A 46 year-old male presented to the emergency department at 2 a.m. with chest pain. The patient had no prior medical or surgical history; 0.75 pack-year smoking history; and no history of alcohol abuse. There was no prior imaging for comparison. Physical exam was non-contributory and within normal limits. As part of the patient's evaluation the patient received labs, which were within normal limits, as well as a 2-view chest X-ray (Fig. 1) obtained at 3 a.m. The radiology report (Fig. 2) did not identify an abnormality within the patient's lungs.
Fig. 1

Posterior-anterior (A) and lateral chest X-ray (B) demonstrating a subtle left infrahilar nodular opacity with a region of atelectasis in the left lower lung, best seen on the frontal view.

Fig. 2

The radiology report for the initial chest X-ray, where the findings demonstrated in Fig. 1 are not described.

Posterior-anterior (A) and lateral chest X-ray (B) demonstrating a subtle left infrahilar nodular opacity with a region of atelectasis in the left lower lung, best seen on the frontal view. The radiology report for the initial chest X-ray, where the findings demonstrated in Fig. 1 are not described. The patient was discharged and returned 4 months later with persistent and worsening symptoms that included cough, chest pain, and shortness of breath. A subsequent 2-view chest X-ray (Fig. 3) revealed an enlarging left perihilar mass with post-obstructive atelectasis in the left lower lobe.
Fig. 3

Posterior-anterior (A) and lateral chest X-ray (B) demonstrating an enlarging left perihilar mass with post-obstructive atelectasis in the left lower lobe when compared to earlier chest X-ray taken 4 months prior.

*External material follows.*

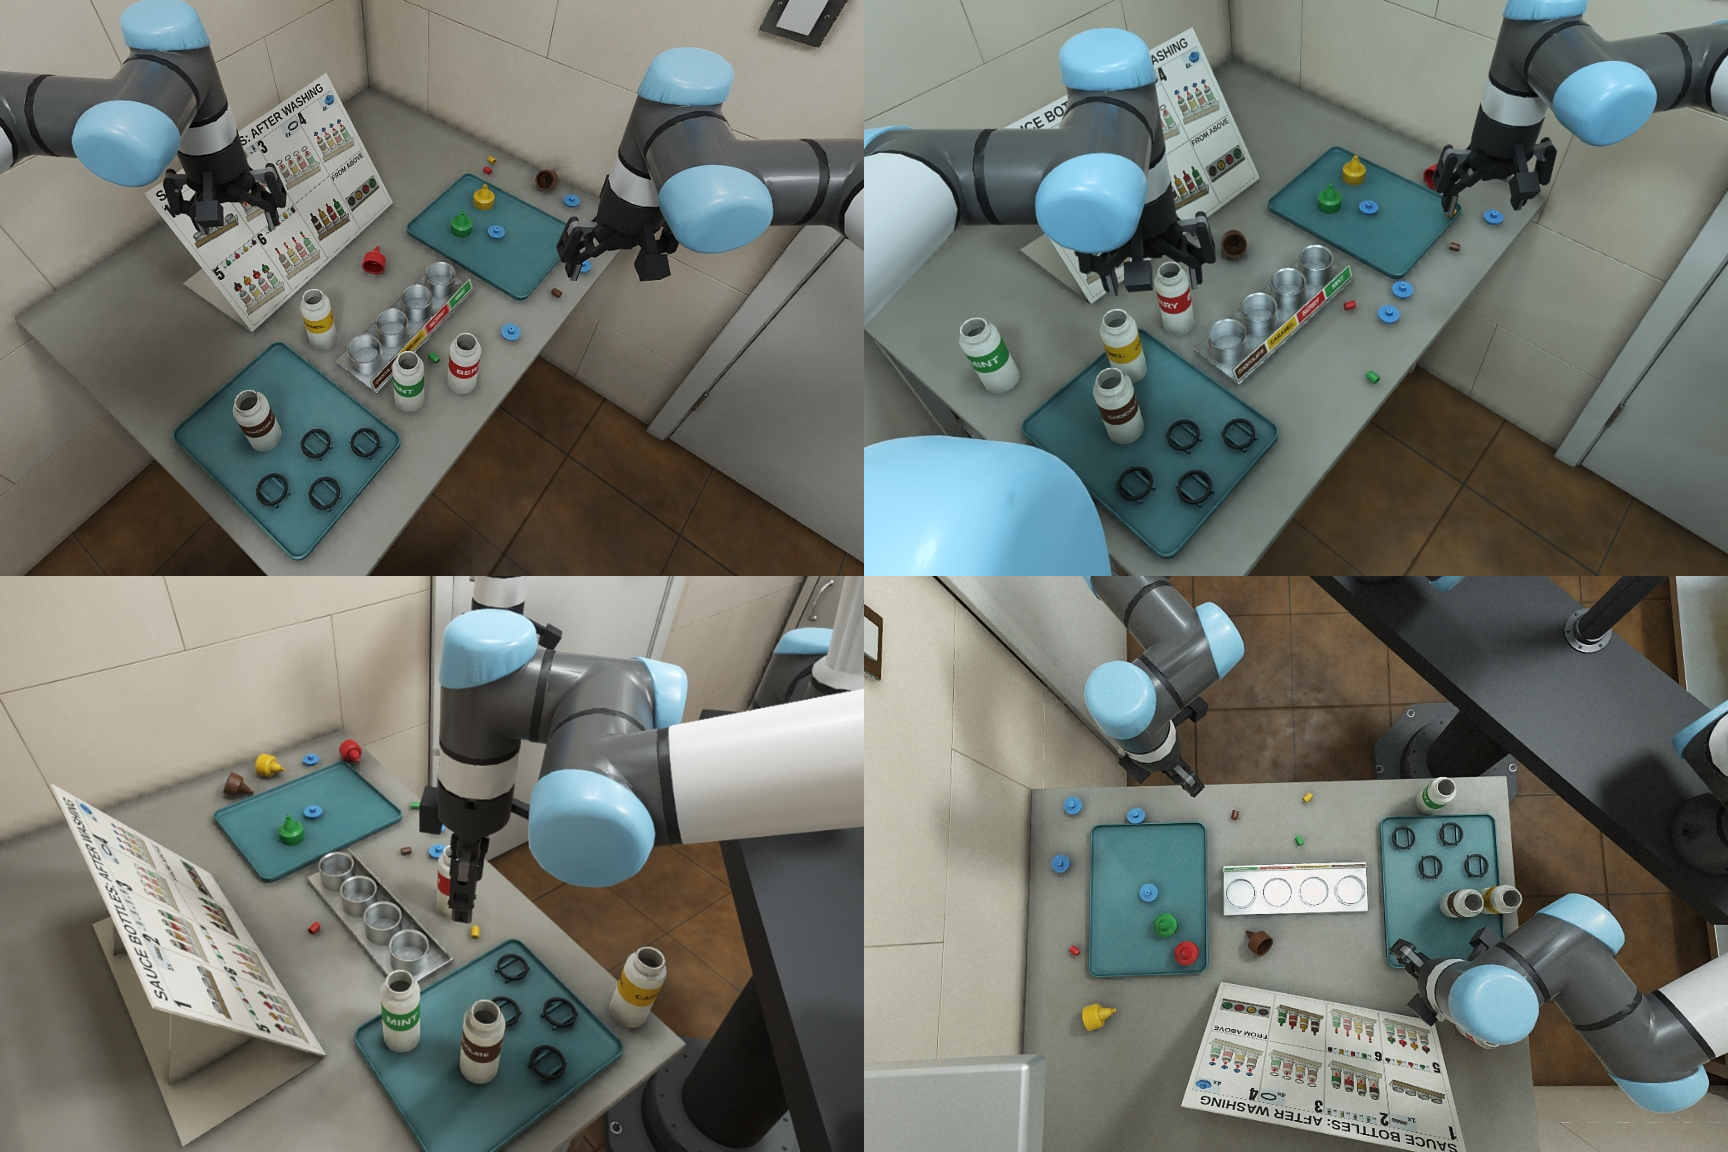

Posterior-anterior (A) and lateral chest X-ray (B) demonstrating an enlarging left perihilar mass with post-obstructive atelectasis in the left lower lobe when compared to earlier chest X-ray taken 4 months prior. A CT scan (Fig. 4) was performed that evening, within hours of the second chest X-ray, which confirmed lung cancer with post-obstructive atelectasis.
Fig. 4

Two examples of the axial CT scan of the chest with differing window level and width to highlight soft tissue (A) and lungs (B) that reveal a left lower lobe mass with post-obstructive atelectasis.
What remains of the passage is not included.